L’ordonnance du 7 avril 2016, prise en application de la loi MACRON, complète cette mise à l’écart en transférant de fait aux D.I.R.E.C.C.T.E les pouvoirs des inspecteurs du travail de constater, par procès-verbal transmis au Parquet, les infractions des employeurs pour ce qui continuera à relever du Code du travail.
La première technique prévue par l’ordonnance est le remplacement possible de ces procès-verbaux par une « transaction pénale » décidée par le D.I.R.E.C.C.T.E (« L’autorité administrative compétente peut, tant que l’action publique n’a pas été mise en mouvement, transiger avec les personnes physiques et les personnes morales sur la poursuite d’une infraction constituant une contravention ou un délit »). Cela concerne les infractions suivantes : licenciement pour motif économique ; contrats à durée déterminée ; contrats de travail temporaire ; salariés détachés ; sanction pécuniaire ; affichage des conventions collectives ; accessoires de salaires des conventions collectives étendues ; durée du travail ; répartition et aménagement des horaires ; repos et jours fériés ; congés payés et autres congés ; dispositions relatives aux jeunes travailleurs ; contrôle de la durée du travail (sauf durée maximales) et des repos ; égalité de rémunération entre les femmes et les hommes ; paiement du salaire ; protection du salaire ; frais de transport et titres restaurant ; santé et sécurité ; contrat d’apprentissage ; artistes du spectacle ; mannequins et agences de mannequins ; enfants dans le spectacle, la publicité et la mode ; concierges ; employés de maison ; travailleurs à domicile.
A noter que c’est l’employeur qui décidera s’il choisit ou non la transaction pénale, le D.I.R.E.C.C.T.E devant lui transmettre sa proposition de transaction ainsi qu’une copie du procès-verbal envisagé par l’inspecteur du travail pour qu’il puisse choisir…le moins disant ! A cet égard, outre la soumission des D.I.R.E.C.C.T.E au pouvoir politique, l’ordonnance a prévu l’argumentaire pour des montants réduits : « La proposition de transaction est déterminée en fonction des circonstances et de la gravité de l’infraction, de la personnalité de son auteur ainsi que de ses ressources et de ses charges ».

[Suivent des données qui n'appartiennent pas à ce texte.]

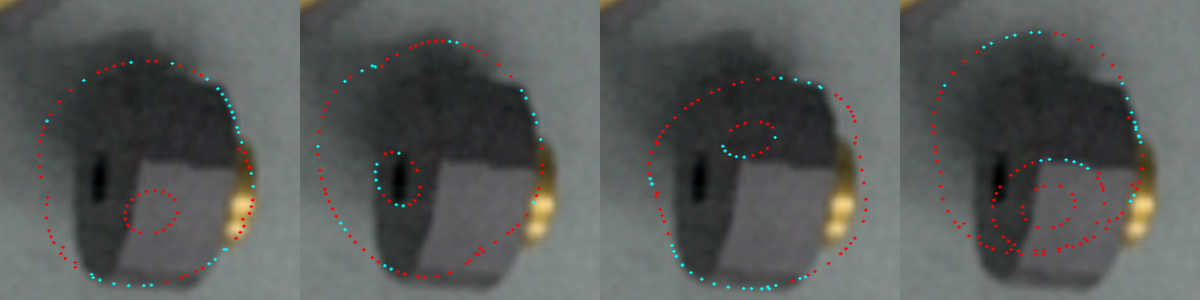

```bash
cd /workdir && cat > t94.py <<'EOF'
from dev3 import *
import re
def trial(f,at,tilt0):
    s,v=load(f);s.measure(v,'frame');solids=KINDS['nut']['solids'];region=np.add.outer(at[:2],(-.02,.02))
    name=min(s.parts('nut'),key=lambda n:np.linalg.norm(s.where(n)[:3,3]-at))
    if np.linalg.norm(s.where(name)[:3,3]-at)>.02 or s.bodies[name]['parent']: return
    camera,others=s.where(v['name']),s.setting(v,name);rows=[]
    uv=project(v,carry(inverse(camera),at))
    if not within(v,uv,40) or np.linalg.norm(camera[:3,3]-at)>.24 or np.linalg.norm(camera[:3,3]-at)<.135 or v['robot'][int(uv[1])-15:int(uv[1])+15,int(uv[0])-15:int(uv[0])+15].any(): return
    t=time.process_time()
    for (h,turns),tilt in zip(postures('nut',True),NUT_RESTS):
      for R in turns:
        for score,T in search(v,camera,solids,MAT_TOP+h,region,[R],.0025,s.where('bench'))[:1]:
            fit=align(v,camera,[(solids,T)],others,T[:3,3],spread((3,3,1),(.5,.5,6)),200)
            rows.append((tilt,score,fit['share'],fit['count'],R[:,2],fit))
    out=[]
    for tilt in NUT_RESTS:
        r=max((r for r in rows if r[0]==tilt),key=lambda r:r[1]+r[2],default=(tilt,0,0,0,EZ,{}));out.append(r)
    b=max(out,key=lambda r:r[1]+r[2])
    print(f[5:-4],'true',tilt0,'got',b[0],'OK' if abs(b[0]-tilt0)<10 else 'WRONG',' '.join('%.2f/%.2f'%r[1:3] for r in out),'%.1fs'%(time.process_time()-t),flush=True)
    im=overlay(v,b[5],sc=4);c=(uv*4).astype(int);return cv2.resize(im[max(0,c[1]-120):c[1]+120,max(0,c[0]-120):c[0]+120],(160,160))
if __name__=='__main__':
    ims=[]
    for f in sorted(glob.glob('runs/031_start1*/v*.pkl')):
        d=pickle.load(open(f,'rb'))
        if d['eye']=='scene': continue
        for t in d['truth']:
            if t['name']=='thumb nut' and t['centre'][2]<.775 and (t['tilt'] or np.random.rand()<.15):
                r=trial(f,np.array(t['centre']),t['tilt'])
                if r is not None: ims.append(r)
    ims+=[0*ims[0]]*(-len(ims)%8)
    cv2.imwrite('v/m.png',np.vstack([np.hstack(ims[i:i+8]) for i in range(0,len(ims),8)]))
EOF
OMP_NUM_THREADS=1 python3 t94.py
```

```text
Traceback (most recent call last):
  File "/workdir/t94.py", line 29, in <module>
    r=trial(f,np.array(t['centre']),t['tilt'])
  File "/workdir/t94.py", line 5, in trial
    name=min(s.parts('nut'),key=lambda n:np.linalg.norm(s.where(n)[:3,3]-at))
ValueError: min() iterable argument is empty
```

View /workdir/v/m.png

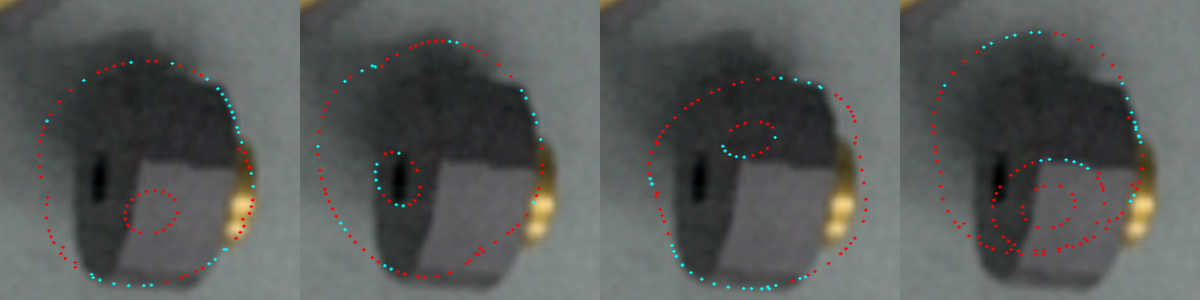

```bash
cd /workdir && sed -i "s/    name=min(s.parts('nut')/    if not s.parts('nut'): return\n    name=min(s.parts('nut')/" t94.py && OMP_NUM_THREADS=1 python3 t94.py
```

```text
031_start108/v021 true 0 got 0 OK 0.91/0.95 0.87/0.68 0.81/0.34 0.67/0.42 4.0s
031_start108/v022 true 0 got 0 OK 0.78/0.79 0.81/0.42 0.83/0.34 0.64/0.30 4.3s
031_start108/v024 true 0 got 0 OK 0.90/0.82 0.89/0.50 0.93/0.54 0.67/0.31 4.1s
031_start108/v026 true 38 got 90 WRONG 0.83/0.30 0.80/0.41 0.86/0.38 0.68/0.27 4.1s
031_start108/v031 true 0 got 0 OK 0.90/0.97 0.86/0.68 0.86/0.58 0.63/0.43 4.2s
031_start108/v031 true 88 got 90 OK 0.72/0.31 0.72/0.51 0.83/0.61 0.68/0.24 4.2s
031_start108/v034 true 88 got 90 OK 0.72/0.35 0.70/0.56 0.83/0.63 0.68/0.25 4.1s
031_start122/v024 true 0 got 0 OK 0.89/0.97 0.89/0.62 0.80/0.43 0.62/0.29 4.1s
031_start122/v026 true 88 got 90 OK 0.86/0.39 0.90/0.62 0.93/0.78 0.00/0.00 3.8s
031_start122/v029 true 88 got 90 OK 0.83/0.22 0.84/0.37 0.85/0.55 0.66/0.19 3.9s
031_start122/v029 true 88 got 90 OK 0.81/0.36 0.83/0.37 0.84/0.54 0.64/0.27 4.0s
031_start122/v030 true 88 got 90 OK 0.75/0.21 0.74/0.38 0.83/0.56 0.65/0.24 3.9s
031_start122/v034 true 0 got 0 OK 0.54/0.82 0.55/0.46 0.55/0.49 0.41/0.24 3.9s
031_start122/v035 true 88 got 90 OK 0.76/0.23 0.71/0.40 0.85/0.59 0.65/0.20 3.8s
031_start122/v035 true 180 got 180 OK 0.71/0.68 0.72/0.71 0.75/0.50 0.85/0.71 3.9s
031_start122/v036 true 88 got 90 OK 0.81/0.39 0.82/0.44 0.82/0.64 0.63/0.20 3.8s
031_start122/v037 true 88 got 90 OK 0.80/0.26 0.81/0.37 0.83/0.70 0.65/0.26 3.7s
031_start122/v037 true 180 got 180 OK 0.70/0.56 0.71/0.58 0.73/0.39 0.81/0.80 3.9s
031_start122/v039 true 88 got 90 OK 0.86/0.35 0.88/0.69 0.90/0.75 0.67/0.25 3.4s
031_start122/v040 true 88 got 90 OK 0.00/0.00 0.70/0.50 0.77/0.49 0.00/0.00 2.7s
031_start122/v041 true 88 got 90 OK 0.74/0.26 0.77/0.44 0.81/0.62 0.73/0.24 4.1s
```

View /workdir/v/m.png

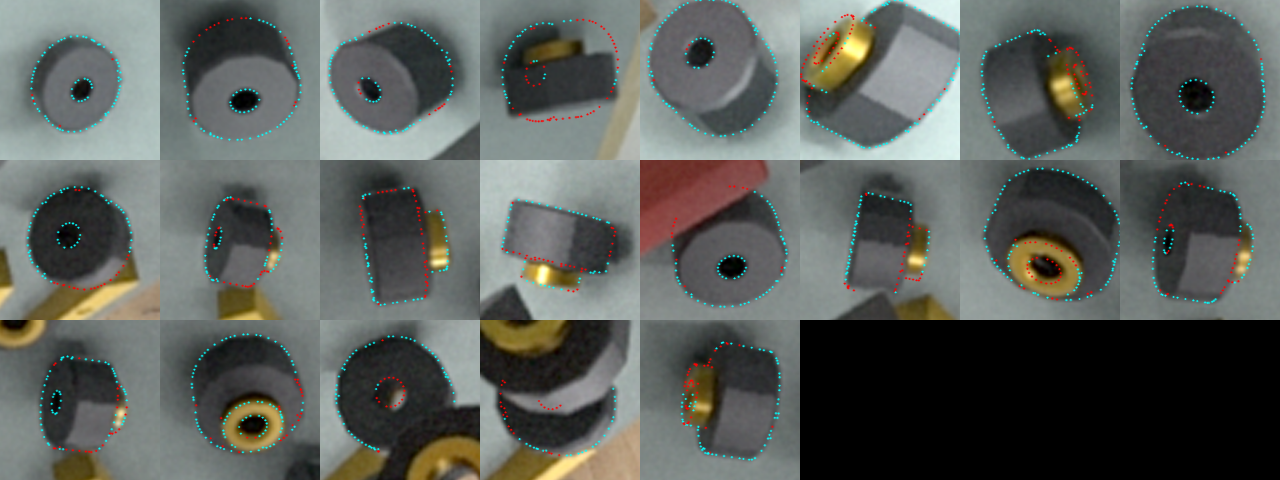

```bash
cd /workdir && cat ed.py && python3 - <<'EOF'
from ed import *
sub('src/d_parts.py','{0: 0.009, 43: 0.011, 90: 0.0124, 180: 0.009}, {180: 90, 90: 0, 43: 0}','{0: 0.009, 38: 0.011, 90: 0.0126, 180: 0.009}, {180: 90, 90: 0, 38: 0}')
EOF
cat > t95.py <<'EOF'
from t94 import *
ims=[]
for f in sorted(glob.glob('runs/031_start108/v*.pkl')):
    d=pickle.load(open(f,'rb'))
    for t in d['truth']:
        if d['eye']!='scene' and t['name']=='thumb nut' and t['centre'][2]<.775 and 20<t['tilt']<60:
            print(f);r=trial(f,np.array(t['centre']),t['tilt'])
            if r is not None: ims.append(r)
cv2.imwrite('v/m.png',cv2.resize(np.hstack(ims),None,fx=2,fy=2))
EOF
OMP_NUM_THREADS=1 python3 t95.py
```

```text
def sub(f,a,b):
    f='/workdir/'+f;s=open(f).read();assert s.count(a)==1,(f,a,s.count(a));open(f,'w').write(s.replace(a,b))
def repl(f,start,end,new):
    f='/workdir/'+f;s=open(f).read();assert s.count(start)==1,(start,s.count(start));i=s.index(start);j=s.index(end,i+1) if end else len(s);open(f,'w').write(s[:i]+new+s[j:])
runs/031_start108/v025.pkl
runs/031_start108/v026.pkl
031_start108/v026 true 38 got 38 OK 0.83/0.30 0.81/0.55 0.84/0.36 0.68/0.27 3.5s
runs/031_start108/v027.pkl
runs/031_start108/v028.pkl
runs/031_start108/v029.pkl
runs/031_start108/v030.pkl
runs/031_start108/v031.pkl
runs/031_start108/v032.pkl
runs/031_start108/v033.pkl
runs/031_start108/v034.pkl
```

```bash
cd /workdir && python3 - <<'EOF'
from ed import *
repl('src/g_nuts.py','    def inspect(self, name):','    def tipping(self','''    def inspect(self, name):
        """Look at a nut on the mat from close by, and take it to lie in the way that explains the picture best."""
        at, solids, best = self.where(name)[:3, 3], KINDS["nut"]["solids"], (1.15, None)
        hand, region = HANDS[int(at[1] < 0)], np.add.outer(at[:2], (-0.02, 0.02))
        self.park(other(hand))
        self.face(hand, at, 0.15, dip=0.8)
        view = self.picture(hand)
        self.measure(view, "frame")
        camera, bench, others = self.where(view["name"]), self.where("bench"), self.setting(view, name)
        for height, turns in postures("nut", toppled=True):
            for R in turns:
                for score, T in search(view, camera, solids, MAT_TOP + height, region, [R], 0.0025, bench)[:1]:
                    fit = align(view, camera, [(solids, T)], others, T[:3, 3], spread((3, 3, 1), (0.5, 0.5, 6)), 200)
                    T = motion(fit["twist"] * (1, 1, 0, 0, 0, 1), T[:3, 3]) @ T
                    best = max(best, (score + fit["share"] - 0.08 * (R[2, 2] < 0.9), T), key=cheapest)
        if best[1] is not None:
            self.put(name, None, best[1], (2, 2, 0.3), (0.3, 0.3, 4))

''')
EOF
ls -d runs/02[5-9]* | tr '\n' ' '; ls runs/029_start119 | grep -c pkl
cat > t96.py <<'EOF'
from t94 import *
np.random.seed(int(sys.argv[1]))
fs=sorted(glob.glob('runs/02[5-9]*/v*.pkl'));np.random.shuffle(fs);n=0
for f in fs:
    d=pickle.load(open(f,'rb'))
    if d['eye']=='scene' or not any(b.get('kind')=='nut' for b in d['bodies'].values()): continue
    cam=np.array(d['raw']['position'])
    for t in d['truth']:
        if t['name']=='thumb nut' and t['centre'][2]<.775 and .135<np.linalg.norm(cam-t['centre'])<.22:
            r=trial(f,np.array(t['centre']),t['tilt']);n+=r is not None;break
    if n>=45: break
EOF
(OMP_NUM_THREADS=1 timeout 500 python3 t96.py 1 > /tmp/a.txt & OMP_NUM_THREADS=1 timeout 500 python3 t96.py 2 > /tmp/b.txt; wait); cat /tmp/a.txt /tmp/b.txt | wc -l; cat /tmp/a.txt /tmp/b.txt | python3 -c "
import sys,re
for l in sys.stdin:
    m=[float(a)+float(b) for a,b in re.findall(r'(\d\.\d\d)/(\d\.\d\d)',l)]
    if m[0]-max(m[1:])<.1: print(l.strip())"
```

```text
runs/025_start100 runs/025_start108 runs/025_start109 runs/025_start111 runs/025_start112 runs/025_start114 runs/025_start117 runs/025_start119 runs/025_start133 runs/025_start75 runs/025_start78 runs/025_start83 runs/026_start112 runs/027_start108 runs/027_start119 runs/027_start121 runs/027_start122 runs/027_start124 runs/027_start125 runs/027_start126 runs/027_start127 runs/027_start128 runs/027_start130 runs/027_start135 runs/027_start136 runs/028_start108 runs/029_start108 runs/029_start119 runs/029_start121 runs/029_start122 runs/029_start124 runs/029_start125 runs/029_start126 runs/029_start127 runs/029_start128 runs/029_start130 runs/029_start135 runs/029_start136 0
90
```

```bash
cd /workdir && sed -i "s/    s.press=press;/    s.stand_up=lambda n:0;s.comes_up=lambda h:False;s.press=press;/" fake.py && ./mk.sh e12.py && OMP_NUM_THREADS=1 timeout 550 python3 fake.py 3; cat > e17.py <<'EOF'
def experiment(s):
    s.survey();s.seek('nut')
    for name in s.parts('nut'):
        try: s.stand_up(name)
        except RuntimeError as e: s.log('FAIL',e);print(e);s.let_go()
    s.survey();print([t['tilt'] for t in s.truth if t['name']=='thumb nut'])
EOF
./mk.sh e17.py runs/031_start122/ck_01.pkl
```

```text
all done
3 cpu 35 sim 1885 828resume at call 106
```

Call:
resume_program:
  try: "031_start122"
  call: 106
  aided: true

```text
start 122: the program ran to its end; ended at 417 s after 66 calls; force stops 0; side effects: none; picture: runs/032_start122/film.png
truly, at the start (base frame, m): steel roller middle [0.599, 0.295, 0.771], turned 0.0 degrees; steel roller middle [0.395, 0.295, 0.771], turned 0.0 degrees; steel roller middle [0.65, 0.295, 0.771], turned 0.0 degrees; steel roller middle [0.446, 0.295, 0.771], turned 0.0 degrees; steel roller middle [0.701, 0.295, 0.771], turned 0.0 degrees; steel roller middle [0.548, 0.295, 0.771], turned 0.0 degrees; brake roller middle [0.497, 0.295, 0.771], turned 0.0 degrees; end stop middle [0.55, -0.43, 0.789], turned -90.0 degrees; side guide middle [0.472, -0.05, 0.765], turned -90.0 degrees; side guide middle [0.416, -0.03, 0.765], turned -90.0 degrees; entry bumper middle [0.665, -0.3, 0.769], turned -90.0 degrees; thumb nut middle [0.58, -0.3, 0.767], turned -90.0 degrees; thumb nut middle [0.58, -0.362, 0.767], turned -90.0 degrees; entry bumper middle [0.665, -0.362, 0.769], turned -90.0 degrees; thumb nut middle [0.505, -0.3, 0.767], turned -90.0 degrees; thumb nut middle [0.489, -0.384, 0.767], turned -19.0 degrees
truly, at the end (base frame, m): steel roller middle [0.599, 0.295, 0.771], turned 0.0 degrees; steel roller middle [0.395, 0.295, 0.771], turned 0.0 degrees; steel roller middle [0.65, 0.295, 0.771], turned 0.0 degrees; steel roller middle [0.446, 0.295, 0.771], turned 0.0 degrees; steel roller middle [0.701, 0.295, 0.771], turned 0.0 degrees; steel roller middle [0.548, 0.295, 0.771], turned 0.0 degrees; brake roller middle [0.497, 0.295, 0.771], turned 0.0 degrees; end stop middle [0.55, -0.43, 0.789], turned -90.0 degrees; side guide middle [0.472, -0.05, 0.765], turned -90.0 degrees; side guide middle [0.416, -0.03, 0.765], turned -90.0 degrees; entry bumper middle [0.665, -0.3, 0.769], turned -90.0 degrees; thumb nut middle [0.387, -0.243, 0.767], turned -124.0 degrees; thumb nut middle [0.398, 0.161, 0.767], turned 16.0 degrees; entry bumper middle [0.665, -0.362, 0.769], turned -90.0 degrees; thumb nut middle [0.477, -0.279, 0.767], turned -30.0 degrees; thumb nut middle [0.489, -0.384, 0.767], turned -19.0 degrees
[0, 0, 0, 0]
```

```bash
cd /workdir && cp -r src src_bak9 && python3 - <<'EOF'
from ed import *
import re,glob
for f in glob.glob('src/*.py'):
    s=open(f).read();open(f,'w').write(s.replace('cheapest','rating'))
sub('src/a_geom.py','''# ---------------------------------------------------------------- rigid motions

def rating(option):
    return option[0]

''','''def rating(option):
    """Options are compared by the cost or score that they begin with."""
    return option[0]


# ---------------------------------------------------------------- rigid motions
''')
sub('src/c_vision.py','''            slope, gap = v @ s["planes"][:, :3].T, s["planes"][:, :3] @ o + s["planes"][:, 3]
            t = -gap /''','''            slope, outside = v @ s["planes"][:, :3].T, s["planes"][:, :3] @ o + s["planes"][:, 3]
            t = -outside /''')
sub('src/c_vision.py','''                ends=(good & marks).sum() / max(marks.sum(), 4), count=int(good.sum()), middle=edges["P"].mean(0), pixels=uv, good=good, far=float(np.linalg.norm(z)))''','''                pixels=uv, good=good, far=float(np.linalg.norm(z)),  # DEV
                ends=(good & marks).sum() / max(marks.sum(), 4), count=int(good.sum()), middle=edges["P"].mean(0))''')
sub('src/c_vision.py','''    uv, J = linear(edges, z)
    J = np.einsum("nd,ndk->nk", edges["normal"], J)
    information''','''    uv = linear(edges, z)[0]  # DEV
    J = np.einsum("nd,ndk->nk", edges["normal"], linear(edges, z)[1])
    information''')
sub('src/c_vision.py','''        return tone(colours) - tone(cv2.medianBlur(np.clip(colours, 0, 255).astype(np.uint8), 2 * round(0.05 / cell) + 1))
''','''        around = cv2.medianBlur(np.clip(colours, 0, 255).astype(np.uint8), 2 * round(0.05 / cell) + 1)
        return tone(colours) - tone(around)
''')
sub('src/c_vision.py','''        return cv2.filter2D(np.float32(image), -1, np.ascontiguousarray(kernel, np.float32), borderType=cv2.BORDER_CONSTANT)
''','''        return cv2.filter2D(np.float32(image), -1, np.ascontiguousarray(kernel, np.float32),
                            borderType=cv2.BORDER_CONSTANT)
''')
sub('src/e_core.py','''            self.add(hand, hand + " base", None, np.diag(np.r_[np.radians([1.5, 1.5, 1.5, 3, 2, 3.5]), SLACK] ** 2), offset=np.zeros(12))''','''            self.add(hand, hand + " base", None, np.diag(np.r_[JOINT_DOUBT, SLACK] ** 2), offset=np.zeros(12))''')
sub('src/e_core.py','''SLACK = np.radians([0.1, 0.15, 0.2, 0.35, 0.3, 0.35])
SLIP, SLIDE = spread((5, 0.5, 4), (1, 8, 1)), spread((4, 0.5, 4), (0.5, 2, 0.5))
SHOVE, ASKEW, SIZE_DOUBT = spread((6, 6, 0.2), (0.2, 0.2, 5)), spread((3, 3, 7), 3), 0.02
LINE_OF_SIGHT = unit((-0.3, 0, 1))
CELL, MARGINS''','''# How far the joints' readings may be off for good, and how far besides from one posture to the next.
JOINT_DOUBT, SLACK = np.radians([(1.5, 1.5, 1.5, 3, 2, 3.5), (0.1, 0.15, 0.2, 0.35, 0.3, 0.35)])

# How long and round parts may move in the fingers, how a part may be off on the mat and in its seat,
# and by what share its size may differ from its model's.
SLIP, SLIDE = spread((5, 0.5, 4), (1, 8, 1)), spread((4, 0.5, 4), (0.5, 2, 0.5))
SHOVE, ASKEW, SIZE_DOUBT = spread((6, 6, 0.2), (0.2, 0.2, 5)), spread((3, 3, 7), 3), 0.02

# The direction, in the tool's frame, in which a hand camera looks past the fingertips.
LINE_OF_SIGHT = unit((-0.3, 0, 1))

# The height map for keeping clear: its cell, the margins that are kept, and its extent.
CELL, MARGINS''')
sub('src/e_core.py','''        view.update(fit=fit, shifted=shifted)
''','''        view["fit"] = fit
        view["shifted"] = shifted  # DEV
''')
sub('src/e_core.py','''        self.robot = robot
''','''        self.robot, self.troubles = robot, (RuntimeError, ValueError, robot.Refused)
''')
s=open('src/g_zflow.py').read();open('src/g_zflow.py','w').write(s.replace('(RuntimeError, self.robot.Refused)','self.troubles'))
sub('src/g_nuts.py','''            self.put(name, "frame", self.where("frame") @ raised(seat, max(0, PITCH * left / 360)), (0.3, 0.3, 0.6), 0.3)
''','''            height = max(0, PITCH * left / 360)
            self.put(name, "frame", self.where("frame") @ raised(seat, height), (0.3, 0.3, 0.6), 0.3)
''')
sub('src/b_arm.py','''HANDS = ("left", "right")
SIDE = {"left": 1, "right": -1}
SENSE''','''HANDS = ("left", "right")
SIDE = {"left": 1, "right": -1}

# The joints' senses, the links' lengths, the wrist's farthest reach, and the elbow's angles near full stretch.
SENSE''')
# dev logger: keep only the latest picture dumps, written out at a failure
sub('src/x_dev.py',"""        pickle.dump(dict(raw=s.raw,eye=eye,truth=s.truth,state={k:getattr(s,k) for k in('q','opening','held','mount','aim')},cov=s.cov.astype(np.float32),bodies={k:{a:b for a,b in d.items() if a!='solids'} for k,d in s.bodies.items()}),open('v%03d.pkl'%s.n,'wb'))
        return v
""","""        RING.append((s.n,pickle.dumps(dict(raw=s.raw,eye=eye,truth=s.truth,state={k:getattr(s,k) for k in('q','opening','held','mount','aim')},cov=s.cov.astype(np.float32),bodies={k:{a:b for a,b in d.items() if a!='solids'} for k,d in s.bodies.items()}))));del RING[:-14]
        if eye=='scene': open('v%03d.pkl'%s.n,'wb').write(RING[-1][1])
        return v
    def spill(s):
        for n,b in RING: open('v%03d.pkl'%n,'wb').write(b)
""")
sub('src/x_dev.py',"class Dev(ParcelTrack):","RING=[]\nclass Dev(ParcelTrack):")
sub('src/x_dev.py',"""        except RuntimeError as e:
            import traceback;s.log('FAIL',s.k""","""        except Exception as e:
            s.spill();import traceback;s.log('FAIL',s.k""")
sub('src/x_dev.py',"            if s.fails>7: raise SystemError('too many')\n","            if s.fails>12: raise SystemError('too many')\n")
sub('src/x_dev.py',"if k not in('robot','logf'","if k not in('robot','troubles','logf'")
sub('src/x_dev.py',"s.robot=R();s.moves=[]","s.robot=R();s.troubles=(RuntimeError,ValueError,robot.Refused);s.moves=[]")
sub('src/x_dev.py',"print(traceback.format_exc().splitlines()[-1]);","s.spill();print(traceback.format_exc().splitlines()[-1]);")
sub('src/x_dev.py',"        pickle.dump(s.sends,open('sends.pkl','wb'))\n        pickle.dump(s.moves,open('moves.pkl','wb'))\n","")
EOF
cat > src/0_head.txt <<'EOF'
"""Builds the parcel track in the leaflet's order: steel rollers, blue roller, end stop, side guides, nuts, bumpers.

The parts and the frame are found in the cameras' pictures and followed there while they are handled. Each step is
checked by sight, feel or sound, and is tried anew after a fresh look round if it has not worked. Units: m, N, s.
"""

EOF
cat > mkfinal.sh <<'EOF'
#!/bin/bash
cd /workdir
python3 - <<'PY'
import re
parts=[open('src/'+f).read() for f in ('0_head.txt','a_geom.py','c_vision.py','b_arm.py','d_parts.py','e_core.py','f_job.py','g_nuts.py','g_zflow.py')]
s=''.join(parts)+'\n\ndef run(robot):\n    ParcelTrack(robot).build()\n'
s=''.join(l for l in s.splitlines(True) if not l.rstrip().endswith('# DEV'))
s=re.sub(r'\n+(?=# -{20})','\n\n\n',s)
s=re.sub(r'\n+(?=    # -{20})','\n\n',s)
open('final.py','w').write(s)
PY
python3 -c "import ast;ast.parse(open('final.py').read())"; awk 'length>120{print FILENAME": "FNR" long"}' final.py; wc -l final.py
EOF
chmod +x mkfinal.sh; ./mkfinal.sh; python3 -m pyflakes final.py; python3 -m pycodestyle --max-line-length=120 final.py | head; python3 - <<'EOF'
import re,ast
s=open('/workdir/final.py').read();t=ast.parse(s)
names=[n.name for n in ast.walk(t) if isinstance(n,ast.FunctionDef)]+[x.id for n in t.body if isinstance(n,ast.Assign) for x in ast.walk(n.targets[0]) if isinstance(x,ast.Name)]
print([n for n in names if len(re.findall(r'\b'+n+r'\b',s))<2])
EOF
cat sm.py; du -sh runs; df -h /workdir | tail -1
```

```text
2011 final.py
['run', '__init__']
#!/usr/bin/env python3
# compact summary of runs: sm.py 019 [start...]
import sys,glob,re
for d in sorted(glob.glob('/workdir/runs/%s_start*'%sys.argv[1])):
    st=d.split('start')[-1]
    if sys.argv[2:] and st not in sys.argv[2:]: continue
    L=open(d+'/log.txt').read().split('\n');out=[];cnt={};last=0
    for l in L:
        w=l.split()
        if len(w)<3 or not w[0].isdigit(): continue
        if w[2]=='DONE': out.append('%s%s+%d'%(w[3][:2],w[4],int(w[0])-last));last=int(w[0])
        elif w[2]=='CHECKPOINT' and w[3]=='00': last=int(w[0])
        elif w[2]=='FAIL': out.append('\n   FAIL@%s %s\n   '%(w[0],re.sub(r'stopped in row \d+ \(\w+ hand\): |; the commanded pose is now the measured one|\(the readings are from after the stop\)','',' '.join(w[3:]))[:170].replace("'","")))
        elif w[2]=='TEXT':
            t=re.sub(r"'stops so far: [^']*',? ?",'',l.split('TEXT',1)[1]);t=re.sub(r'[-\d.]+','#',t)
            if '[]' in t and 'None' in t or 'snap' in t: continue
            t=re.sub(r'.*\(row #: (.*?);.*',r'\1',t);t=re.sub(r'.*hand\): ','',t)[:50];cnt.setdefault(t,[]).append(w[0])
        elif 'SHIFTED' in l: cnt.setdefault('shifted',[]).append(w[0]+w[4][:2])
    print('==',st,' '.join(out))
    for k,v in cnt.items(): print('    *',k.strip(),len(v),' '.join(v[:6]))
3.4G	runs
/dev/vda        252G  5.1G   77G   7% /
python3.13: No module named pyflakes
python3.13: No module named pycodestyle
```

Autre avantage, l’action publique étant éteinte définitivement après exécution de la transaction, il n’encourra pas les sanctions pénales du régime de la récidive en cas de récidive !
La deuxième technique, complémentaire est le remplacement possible des sanctions pénales faisant suite aux procès-verbaux des inspecteurs du travail par une « amende administrative » décidée par le D.I.R.E.C.C.T.E (« L’autorité administrative compétente peut, sur rapport de l’agent de contrôle de l’inspection du travail mentionné à l’article L. 8112-1, et sous réserve de l’absence de poursuites pénales, prononcer à l’encontre de l’employeur une amende »). Cela concerne les infractions suivantes : non respect d’une décision de l’inspection du travail d’arrêt de travaux ou d’activité, de vérification, de mesure ou d’analyse, de retrait d’un jeune travailleur ; durées maximales de travail et repos ; décompte du temps de travail ; salaire minimum légal ou conventionnel ; emploi d’un jeune travailleur à des travaux interdits ou règlementés ; hygiène, restauration, hébergement.
A noter que c’est l’inspecteur du travail qui doit décider, et de façon irrévocable, s’il choisit la voie de l’amende administrative (sauf pour le travail illégal dans le bâtiment et pour les salariés détachés où la loi Macron a déjà prévu qu’il n’y aurait que des amendes administratives…). En ce cas, l’inspecteur du travail transmet un rapport au D.I.R.E.C.C.T.E qui peut décider de classer sans suite (pas d’amende) ! S’il ne classe pas, il doit informer l’employeur de la sanction envisagée et celui-ci a un mois (ou deux) pour faire ses observations. Là encore le D.I.R.E.C.C.T.E peut tenir compte de ses observations et décider de classer (pas d’amende) !
De même que pour la « transaction pénale », l’employeur peut être serein sur le montant de l’amende : « le montant maximal de l’amende est de 2000 euros (pour la durée du travail, les salaires, minima, l’emploi de jeunes à des travaux interdits ou règlementés) » et « Pour fixer le montant de l’amende, l’autorité administrative prend en compte les circonstances et la gravité du manquement, le comportement de son auteur ainsi que ses ressources et ses charges ».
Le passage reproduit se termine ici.